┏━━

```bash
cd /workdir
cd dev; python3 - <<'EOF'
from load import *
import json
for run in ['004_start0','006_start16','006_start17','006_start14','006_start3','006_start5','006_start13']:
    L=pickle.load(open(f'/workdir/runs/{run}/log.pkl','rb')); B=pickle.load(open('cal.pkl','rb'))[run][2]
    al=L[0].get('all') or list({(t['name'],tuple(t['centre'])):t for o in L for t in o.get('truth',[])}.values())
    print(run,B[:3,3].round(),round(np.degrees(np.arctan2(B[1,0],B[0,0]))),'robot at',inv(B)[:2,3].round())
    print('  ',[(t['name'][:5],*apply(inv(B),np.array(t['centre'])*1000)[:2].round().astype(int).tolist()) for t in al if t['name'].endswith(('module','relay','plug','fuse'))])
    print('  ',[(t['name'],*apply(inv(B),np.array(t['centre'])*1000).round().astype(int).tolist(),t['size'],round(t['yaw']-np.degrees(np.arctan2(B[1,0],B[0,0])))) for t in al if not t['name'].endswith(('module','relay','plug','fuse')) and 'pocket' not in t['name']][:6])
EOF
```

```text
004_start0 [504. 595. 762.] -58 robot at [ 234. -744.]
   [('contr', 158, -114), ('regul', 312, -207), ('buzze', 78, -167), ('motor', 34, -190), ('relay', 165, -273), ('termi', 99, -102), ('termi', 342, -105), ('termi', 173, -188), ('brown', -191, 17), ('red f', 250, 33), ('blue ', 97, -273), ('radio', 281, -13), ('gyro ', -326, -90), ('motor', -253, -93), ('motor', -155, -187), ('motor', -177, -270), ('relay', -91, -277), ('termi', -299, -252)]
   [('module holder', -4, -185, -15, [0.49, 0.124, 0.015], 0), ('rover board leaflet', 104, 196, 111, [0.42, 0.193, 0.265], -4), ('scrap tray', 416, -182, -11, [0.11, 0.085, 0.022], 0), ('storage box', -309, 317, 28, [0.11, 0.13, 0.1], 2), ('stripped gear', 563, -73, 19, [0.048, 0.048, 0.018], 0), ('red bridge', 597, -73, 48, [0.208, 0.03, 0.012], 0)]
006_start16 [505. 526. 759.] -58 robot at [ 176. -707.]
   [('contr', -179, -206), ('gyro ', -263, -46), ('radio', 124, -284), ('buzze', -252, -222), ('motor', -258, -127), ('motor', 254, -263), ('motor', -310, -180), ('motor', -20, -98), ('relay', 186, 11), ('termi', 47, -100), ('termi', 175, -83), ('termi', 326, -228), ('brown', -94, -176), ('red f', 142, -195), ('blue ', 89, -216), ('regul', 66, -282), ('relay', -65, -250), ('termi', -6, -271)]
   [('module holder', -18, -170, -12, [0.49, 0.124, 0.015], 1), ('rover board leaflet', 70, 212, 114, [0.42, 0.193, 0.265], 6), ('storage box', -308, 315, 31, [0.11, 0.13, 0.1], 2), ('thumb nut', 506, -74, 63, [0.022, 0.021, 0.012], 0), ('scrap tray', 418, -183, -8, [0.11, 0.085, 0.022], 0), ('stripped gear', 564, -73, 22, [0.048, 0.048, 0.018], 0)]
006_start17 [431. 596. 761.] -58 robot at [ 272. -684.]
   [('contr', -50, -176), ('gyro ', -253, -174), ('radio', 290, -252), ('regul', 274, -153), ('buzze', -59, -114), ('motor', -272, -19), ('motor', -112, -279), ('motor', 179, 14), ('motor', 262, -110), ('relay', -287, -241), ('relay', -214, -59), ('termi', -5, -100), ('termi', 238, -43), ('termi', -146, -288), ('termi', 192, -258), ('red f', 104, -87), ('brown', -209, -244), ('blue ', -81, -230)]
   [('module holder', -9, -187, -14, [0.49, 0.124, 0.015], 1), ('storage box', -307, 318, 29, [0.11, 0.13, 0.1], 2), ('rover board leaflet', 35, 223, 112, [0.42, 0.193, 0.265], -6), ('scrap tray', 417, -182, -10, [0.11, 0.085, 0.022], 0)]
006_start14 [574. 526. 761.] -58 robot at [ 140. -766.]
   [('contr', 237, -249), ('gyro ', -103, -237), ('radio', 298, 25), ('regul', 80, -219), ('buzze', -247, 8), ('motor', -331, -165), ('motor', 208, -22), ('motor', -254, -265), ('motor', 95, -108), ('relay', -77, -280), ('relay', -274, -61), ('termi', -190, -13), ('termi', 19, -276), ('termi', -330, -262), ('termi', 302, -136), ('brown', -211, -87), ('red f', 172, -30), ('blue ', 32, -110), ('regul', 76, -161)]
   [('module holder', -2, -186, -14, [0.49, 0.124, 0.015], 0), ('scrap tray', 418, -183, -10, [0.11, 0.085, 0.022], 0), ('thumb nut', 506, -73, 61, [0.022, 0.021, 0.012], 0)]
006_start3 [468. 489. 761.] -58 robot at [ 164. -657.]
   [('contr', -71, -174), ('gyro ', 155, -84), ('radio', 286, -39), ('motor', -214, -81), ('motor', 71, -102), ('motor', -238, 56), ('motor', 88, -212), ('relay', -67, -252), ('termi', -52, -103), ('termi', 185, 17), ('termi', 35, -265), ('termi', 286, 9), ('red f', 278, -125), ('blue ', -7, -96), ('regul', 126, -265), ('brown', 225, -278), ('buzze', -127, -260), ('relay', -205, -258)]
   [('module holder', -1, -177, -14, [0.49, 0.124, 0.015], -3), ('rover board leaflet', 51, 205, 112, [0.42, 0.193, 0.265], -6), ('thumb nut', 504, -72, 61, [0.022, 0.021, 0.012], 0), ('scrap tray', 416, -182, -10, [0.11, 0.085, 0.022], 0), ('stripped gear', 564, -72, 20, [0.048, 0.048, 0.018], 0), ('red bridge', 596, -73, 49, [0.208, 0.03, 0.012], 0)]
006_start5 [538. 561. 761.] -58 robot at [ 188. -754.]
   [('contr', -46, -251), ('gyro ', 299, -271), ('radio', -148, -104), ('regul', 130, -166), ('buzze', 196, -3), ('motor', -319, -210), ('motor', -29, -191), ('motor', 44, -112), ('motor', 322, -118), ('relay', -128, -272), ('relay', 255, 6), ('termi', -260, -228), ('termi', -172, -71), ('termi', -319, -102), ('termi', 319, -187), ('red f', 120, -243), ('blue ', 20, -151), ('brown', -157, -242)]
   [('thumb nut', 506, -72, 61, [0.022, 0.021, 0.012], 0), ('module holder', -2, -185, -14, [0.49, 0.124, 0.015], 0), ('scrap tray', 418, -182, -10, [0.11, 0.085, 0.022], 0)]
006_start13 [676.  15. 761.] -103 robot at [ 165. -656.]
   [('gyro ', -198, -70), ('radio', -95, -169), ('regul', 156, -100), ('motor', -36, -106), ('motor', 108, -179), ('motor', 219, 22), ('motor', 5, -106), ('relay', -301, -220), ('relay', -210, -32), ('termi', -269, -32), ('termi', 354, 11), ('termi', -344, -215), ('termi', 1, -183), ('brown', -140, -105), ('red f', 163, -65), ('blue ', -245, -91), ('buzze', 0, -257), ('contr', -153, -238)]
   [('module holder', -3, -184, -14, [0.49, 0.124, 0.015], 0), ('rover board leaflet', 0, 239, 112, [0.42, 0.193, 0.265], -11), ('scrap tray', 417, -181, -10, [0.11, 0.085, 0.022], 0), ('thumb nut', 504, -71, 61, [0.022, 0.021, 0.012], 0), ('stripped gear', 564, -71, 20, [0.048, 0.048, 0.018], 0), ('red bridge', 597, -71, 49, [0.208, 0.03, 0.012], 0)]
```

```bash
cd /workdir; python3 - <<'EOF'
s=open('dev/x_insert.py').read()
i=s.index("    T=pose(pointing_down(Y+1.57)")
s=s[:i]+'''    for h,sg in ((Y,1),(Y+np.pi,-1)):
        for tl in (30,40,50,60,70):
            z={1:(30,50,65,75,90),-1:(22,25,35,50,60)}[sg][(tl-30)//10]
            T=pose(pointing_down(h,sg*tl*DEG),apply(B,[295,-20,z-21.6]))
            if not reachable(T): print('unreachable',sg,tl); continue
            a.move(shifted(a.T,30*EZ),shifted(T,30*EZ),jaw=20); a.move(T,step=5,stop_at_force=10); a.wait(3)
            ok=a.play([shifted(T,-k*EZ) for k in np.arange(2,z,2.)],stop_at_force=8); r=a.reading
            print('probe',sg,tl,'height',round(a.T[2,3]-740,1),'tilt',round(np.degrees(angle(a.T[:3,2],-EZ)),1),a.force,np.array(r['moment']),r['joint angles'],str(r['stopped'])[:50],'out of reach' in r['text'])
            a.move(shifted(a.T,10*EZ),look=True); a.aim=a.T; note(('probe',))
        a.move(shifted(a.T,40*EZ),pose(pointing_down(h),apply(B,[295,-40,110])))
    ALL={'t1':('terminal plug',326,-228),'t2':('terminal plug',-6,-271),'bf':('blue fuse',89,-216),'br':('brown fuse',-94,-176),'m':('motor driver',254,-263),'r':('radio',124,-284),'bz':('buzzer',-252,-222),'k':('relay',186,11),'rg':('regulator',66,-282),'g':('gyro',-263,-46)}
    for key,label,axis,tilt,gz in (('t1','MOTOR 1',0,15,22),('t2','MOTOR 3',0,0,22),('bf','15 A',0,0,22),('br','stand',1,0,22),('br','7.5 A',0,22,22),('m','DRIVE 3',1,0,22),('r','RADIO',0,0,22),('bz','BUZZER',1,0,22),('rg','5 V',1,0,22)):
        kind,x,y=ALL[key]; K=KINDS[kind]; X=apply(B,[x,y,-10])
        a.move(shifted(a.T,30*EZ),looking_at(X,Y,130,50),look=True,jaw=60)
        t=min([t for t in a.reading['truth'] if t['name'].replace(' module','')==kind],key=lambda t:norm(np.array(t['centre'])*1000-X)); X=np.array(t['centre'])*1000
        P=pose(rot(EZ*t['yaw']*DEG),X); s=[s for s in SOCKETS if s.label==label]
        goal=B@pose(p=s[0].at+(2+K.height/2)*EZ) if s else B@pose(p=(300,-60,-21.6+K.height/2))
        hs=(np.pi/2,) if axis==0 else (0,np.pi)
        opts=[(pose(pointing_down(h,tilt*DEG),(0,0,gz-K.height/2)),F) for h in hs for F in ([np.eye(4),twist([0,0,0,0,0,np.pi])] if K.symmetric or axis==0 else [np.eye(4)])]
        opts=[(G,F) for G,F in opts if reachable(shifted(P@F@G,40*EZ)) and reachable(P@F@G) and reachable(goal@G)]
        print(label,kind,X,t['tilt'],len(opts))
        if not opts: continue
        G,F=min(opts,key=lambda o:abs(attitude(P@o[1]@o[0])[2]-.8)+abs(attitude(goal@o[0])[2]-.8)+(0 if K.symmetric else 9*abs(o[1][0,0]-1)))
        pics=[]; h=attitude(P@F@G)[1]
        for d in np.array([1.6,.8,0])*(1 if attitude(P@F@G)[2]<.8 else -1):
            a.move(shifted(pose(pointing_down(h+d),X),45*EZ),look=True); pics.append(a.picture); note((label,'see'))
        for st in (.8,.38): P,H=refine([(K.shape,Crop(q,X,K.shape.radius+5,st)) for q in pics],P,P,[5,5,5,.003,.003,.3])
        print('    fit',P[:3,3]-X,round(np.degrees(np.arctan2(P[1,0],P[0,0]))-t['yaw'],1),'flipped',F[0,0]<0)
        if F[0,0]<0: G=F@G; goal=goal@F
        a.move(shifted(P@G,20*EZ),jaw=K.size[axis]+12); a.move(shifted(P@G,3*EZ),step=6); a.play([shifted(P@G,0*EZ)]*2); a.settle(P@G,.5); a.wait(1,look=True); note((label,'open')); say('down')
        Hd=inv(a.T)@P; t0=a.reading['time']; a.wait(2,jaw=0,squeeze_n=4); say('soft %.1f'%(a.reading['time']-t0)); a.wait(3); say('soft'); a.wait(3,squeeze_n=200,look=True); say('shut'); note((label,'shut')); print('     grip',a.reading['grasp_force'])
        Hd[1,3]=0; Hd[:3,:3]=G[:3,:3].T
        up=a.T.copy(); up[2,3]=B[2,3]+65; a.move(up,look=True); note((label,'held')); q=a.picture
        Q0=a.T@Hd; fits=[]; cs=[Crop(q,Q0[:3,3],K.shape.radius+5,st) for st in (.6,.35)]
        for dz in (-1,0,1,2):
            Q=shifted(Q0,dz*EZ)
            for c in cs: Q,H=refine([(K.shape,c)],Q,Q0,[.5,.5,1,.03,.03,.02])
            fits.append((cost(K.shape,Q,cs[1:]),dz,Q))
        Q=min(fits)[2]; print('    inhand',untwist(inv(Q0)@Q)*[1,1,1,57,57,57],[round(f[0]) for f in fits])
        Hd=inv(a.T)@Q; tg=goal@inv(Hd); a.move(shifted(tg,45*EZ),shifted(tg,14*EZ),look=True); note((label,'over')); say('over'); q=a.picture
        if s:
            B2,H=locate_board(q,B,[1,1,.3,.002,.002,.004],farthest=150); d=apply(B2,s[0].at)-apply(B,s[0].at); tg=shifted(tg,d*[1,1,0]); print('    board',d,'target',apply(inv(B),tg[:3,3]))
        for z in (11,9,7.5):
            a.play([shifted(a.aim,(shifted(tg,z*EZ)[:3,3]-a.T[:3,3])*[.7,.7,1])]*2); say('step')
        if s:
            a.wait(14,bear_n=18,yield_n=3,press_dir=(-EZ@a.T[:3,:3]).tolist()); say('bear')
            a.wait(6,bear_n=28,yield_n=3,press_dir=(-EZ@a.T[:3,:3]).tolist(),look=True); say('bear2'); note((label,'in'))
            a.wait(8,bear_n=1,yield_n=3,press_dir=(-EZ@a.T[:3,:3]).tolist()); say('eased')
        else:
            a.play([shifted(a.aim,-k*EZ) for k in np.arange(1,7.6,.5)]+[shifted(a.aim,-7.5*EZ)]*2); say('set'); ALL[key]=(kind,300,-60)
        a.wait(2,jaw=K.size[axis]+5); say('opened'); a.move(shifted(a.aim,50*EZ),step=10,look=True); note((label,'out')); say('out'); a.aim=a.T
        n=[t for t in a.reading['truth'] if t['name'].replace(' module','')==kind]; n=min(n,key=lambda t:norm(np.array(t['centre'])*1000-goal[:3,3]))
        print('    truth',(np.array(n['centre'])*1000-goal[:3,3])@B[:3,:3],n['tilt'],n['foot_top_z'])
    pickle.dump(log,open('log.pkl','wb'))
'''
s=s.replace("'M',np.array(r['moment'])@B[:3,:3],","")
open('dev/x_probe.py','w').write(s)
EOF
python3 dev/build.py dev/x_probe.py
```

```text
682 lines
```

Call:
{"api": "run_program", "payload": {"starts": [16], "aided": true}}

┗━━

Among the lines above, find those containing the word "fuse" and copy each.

    print('  ',[(t['name'][:5],*apply(inv(B),np.array(t['centre'])*1000)[:2].round().astype(int).tolist()) for t in al if t['name'].endswith(('module','relay','plug','fuse'))])
    print('  ',[(t['name'],*apply(inv(B),np.array(t['centre'])*1000).round().astype(int).tolist(),t['size'],round(t['yaw']-np.degrees(np.arctan2(B[1,0],B[0,0])))) for t in al if not t['name'].endswith(('module','relay','plug','fuse')) and 'pocket' not in t['name']][:6])
    ALL={'t1':('terminal plug',326,-228),'t2':('terminal plug',-6,-271),'bf':('blue fuse',89,-216),'br':('brown fuse',-94,-176),'m':('motor driver',254,-263),'r':('radio',124,-284),'bz':('buzzer',-252,-222),'k':('relay',186,11),'rg':('regulator',66,-282),'g':('gyro',-263,-46)}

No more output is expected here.